The above message is from our Synology DS224+ NAS with the most recent OS, it is from the OS’s standard check on whether the OS is current. Packages cannot be updated and NTP servers are unavailable – although both show clean DNS requests.
Adam’s Domain Log shows no DNS blocks or errors for the NAS in day-longs 10K samples. Setting the NAS device to Unfiltered has doesn’t fix the problem. I am running the legacy Essentials with the standard pfSense rules.
When I reverted to my previous pfSense setup before adam:ONE I still had the problem with anmuscle.sh both running and stopped.
I haven’t tried reverting and uninstalling adam:ONE. The NAS worked properly before adam:ONE (and my memory says it did for a while afterwards, but I’m not sure). I will try this permutation if its results would help.
Replacing the pfSense box with a router results in the NAS functioning properly. I used the router to set it up and it continues working properly inside our network with adam:ONE in all permutations – unless it needs to communicate with the Internet; only its DNS seems to be working.
That seems like an awful lot of effort to try to prove that Adam:One is the problem. I would suggest maybe not doing all that and instead trying to find an answer on the forum or with Adam support. I can’t imagine uninstalling an entire Adam package just to get a device to work. At the end of the day you still need a firewall to protect your network and just removing it from the equation is just creating work for you that you have to undo eventually.
Please post what the logs are saying about your NAS, and post the network config of your synology box on the synology dashboard. Also let us know what your pfsense dhcp server is provisioning for a search suffix.
Hi @Fred_H
Can you check what DNS servers are assigned or configured on your NAS? My guess is that the NAT hijacking that is usually configured on the gateway is causing an issue with Synology. As you said the queries look OK, but perhaps it’s still causing an issue.

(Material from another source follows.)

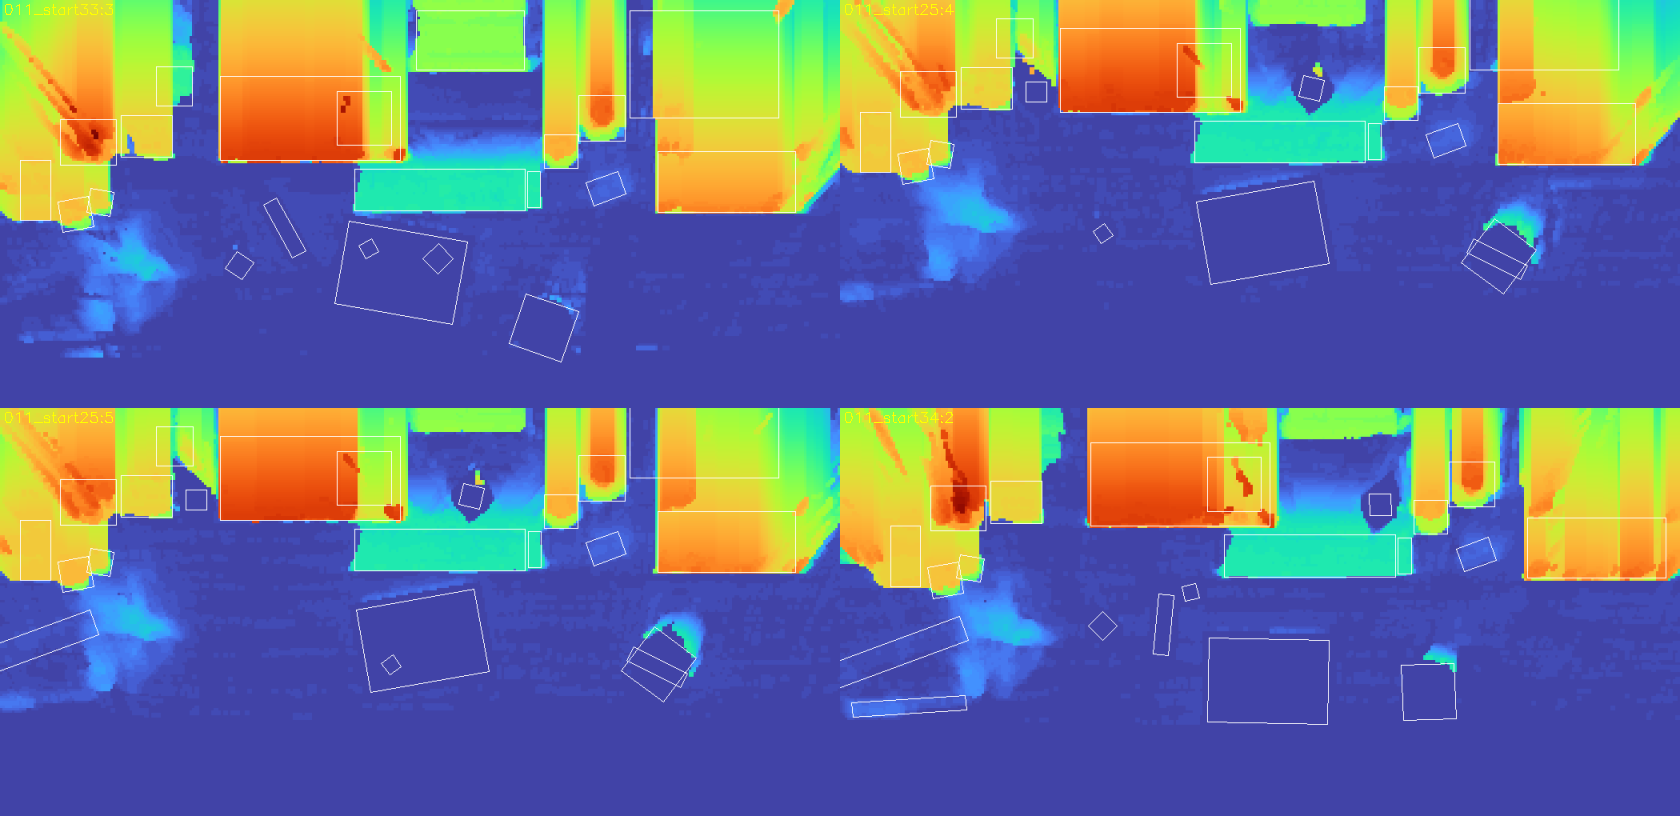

Thank you @nckrwlmn. Your first paragraph is why I didn’t uninstall.
I just have the basic logs available at present; after looking through them (they aren’t available in one of the available file types to upload), the only repeated error was: “Failed to send email. (Failed to execute request curl_easy_perform error: 6).”
The network config is below.
I couldn’t find any suffix setting for my (kea) DHCP server; I’m using only its default settings. However, under Control Panel | Network setings | General | Advanced Settings the “Apply the domain name provided by the DHCP server” is unchecked. I unchecked it to fix multiple “Erred” DNS queries (see this topic).
OK then my theory doesn’t hold up.
This might be a case where you want to enable Level 6 logging, reproduce the issue, and then run the command adamone-issue and send the resulting file to support@adamnet.works
You can reference this forum post in your email.
With help, created a pfSense rule to bypass the NAS around adam:ONE. After doing so had the same problem, so it’s not adam:ONE. When I find the reason I’ll post it here to close the loop.
It was a stupid mistake: After I had entered the new NAS MAC for static routing I, for some reason, restored an old pfSense config with the old NAS MAC. After that, things spiraled down.
The miracle is that the NAS worked at all with an incorrect MAC in the static routing.
I greatly appreciate everyone’s help and I’m sorry I wasted your time.
Fred
P.S. My pfSense backups now have the proper MAC code.